Niestety nawet w tym przypadku brakuje jednoznacznych dowodów naukowych na rzeczywiste właściwości rośliny. Badanie sugeruje, że niektóre substancje obecne w Damianie mogą mieć działanie podobne do progesteronu, a zatem mogą przyczyniać się do regulacji cyklu miesiączkowego i zwiększania libido u kobiet.
L-Arginina
L-Arginina to aminokwas, który reguluje liczne funkcje organizmu. Spośród wszystkich tych funkcji arginina interweniuje również w syntezę tlenku azotu, substancji, która poprzez obniżenie ciśnienia krwi i zwiększenie ukrwienia tkanek indukuje rozszerzenie naczyń krwionośnych. Ten efekt może w jakiś sposób przyczynić się do zwiększonego pożądania seksualnego i wydajności poprzez zwiększenie dopływu krwi do narządów płciowych.
Tribulus Terrestris
Tribulus terrestris to „zioło stosowane od wieków w tradycyjnej medycynie chińskiej i indyjskiej. Kilka badań przypisuje tej roślinie silne właściwości afrodyzjakalne, zdolne do zwiększania płodności męskiej i żeńskiej poprzez kompensowanie wszelkich niedoborów hormonalnych. nie może zabraknąć badań, które udowadniają dokładnie coś przeciwnego (patrz: tribulus terrestris)

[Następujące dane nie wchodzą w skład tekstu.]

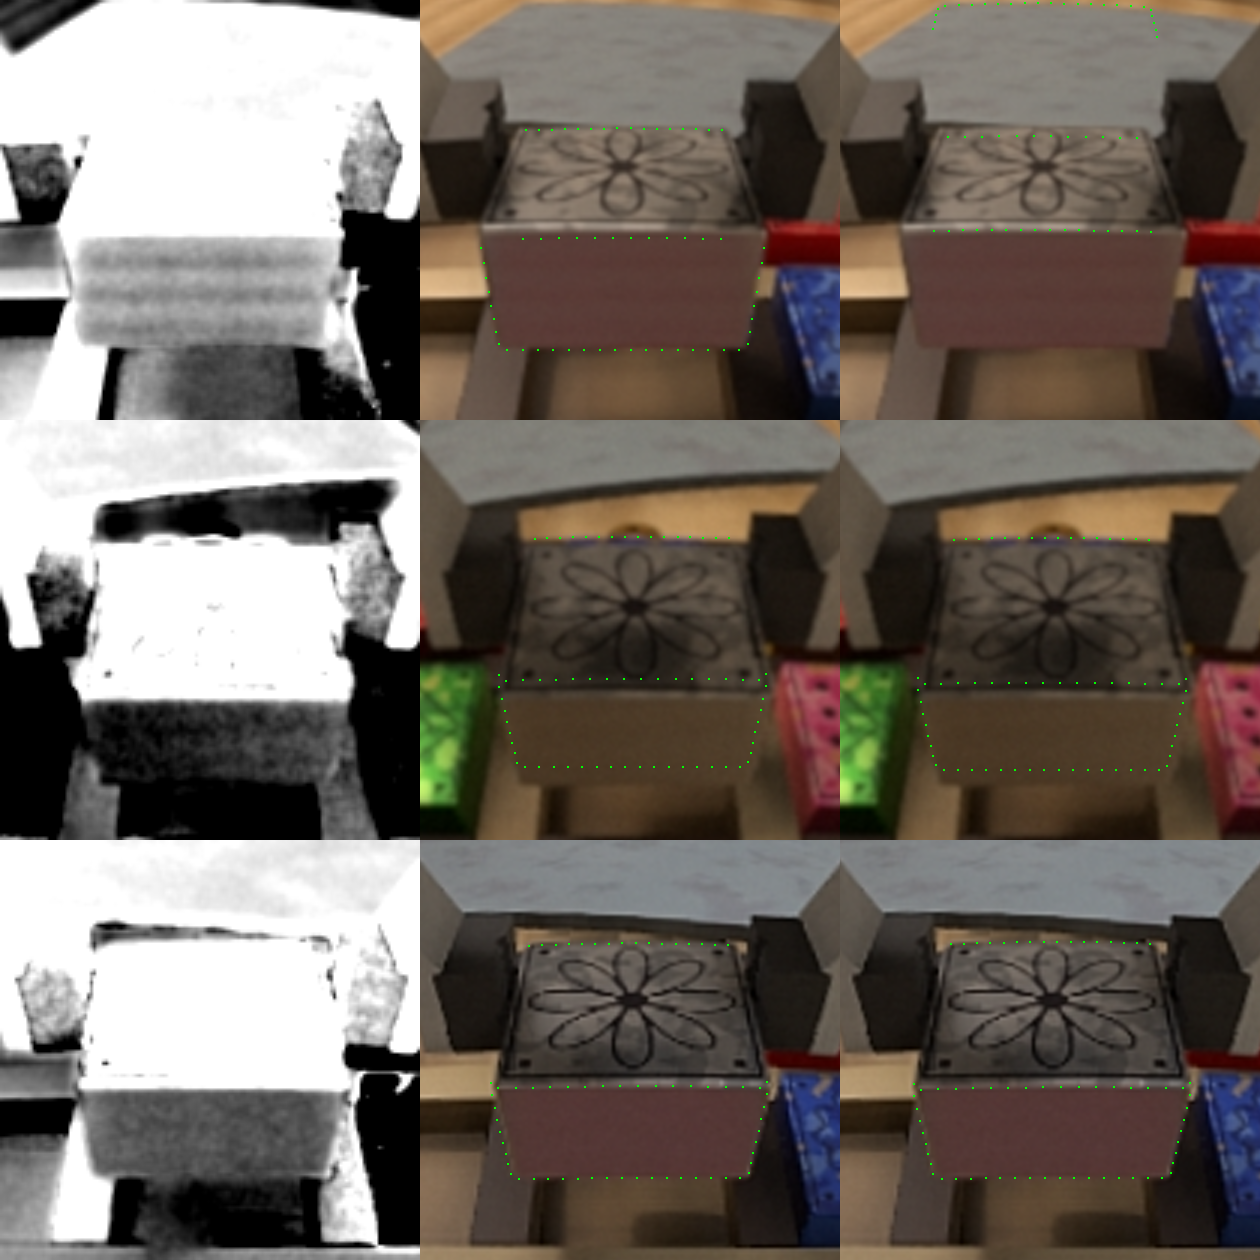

W tym momencie trzy inne rośliny pozostałyby do zbadania (Tongkat Ali lub Eurycoma longifolia; Fo-Ti lub Polygonum multiflorum; epimedium lub Epidmedium Sagittatum), ale wolimy zatrzymać się tutaj i zakończyć krótką refleksją.
Pod koniec tego artykułu nawet najbardziej roztargniony czytelnik zapewne zrozumiał, że skuteczność naturalnych afrodyzjaków wywodzi się głównie z lokalnych tradycji oraz z kilku odosobnionych badań, często pozbawionych jakichkolwiek podstaw naukowych (nie licząc możliwych skutków ubocznych i interakcji z innymi leki lub choroby).
Jeśli brak chęci jest istotny, warto skontaktować się z lekarzem specjalistą, który spróbuje rozwiązać problem współpracując z innymi ważnymi postaciami, takimi jak psycholog i sam zielarz.
Na koniec kładziemy nacisk na aktywność fizyczną i zdrową dietę. Przyjemność poruszania się i przebywania z innymi, związana z estetyczną i funkcjonalną poprawą własnego ciała, jest bowiem w stanie zapewnić bezpieczeństwo i poczucie własnej wartości, jednocześnie poprawiając popęd i sprawność seksualną.